At his home office in Hanoi, he is sole intern, but HCMC has four interns.
“Lots of fun. I’ll tell you about it when I have some time.”
“Just tell me if u like the city?”
“Yes I like it.”
“Are the interns nice?”
“The guy is. Haven’t seen the girls much.”
“Have you gone out and seen a bit of the city?”
“I’ve gone out to bars every night I’ve been here. With interns and the boss.”
A detour to ask about his boss. Then I ask:
“What r names of interns?”
“Why do you care? You will never meet them.”
“Who is the intern coming to Hanoi?” One will visit his office for 10 days.
“Some chick who goes to the London School of Economics.”
“It’ll be nice to have someone your age around. Have you met?”
“Yes, once. She seemed fine. Stop obsessing about interns.”
I once asked him about a dinner with a girl. “She was nice but it was just a dinner,” he replied, adding, “No more questions.”
Here is what happens when I ask either boy about a party.
“What, you want me to say the names of everyone who was there?” they say, incredulous.
Well, yes. Or some.
My boys have no idea of their missed opportunity for leverage.
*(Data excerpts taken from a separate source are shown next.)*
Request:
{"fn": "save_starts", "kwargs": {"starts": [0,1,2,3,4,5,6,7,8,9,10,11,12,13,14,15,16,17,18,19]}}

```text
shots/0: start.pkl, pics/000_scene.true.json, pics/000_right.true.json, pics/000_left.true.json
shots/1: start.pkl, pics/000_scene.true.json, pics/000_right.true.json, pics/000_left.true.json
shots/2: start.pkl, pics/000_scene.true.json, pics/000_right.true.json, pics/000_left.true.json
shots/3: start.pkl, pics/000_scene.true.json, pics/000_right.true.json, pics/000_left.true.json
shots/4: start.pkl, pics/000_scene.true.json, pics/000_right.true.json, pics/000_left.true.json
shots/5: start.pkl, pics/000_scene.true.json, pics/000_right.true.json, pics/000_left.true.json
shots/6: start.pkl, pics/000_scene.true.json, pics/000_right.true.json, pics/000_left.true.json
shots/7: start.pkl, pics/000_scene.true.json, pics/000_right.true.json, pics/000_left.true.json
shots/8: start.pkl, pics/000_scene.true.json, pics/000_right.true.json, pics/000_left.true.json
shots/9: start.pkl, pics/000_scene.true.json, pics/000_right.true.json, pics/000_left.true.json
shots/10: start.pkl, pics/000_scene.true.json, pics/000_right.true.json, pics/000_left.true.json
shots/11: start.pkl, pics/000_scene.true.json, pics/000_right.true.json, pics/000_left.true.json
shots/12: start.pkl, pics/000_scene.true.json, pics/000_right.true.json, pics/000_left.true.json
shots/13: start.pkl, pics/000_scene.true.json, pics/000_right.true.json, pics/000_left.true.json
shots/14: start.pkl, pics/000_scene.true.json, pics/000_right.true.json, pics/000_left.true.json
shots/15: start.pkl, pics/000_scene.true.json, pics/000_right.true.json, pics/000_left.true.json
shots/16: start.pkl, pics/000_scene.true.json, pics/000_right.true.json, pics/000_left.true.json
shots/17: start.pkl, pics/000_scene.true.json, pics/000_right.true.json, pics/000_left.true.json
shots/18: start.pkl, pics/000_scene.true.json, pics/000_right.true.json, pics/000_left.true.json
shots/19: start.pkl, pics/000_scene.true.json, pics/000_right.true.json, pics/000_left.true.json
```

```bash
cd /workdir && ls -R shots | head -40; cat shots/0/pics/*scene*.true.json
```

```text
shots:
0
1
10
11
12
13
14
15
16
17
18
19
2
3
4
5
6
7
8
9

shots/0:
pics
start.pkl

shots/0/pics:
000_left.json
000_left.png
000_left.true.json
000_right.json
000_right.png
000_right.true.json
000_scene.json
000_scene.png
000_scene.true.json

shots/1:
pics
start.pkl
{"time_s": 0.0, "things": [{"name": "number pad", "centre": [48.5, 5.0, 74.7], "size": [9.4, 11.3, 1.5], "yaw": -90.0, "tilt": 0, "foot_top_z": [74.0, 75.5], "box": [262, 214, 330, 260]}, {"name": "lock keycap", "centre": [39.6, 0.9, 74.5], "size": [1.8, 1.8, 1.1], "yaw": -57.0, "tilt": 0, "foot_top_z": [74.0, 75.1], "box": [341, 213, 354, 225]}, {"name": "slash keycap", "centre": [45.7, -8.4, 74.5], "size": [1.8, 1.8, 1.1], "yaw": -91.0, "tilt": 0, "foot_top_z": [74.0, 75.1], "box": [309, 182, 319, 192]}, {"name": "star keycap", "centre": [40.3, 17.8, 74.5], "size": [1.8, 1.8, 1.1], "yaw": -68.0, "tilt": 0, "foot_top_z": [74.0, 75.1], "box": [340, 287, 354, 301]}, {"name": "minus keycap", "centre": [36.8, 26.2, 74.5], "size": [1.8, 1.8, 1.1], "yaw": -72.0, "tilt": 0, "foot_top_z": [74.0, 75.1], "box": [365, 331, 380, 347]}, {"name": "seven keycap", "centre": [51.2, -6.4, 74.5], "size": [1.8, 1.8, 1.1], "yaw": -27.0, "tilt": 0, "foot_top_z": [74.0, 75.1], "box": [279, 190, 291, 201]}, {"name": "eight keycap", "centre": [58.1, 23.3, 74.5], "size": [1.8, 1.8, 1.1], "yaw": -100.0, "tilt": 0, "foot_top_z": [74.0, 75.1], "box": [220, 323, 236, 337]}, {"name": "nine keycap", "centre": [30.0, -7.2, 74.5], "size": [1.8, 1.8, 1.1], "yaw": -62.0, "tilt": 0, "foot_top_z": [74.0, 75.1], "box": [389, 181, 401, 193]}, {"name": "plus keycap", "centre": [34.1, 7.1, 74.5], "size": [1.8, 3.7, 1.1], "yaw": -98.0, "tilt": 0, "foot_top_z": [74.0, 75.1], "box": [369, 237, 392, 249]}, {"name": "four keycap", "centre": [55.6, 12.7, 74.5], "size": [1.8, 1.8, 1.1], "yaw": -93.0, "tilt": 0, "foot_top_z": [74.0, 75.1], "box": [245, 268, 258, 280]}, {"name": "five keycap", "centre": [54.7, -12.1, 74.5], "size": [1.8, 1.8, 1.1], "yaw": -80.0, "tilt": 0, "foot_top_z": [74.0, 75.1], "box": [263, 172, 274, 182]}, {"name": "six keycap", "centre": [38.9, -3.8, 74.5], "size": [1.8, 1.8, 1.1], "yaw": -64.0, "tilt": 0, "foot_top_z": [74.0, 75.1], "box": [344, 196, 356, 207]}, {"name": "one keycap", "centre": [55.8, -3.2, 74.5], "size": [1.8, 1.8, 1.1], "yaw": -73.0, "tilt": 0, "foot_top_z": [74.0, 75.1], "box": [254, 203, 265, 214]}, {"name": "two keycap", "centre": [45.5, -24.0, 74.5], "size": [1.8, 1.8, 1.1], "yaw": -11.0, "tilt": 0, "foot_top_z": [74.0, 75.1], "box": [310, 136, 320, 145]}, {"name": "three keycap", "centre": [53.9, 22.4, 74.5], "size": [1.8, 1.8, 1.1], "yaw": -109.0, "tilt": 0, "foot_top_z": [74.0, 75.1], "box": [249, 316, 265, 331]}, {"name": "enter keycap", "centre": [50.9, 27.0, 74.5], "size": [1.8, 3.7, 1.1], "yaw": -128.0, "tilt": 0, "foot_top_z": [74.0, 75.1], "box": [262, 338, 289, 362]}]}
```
I remember in high school coming in miles past curfew, and, as I tiptoed up the stairs, meeting my furious mother. I would trot out my excuses. She was still mad. I would start talking about the party. She would soften. It was so easy. Next thing you know she was sitting down, pulling her bathrobe snug, and asking, “Who else was there?”
But a great thing happened here (twice) when my boys were in high school. Both played football, and in a charming small-town custom here, certain girls wear boys’ jerseys at games.
“I might as well tell you now,” Roy said one Thursday before a game. “A girl is wearing my number tomorrow night.”
A girl … a girl my son liked … walking around in huge identifying numbers? I scanned the bleachers, walked around, contrived nearby conversations. One fine night Kristin, post-game, came up and introduced herself to me. We talked eagerly until Roy emerged from the locker room and said in alarm, “I see you two have met.”
Both boys had wonderful long-term high-school girlfriends. They came over to dinner, and they talked. When Ted went away to college, I not only missed him but I missed Taylor; when I saw her at a college fair that October, my eyes filled with tears. In a few weeks Roy, too, will leave, and I will miss Kristin, too.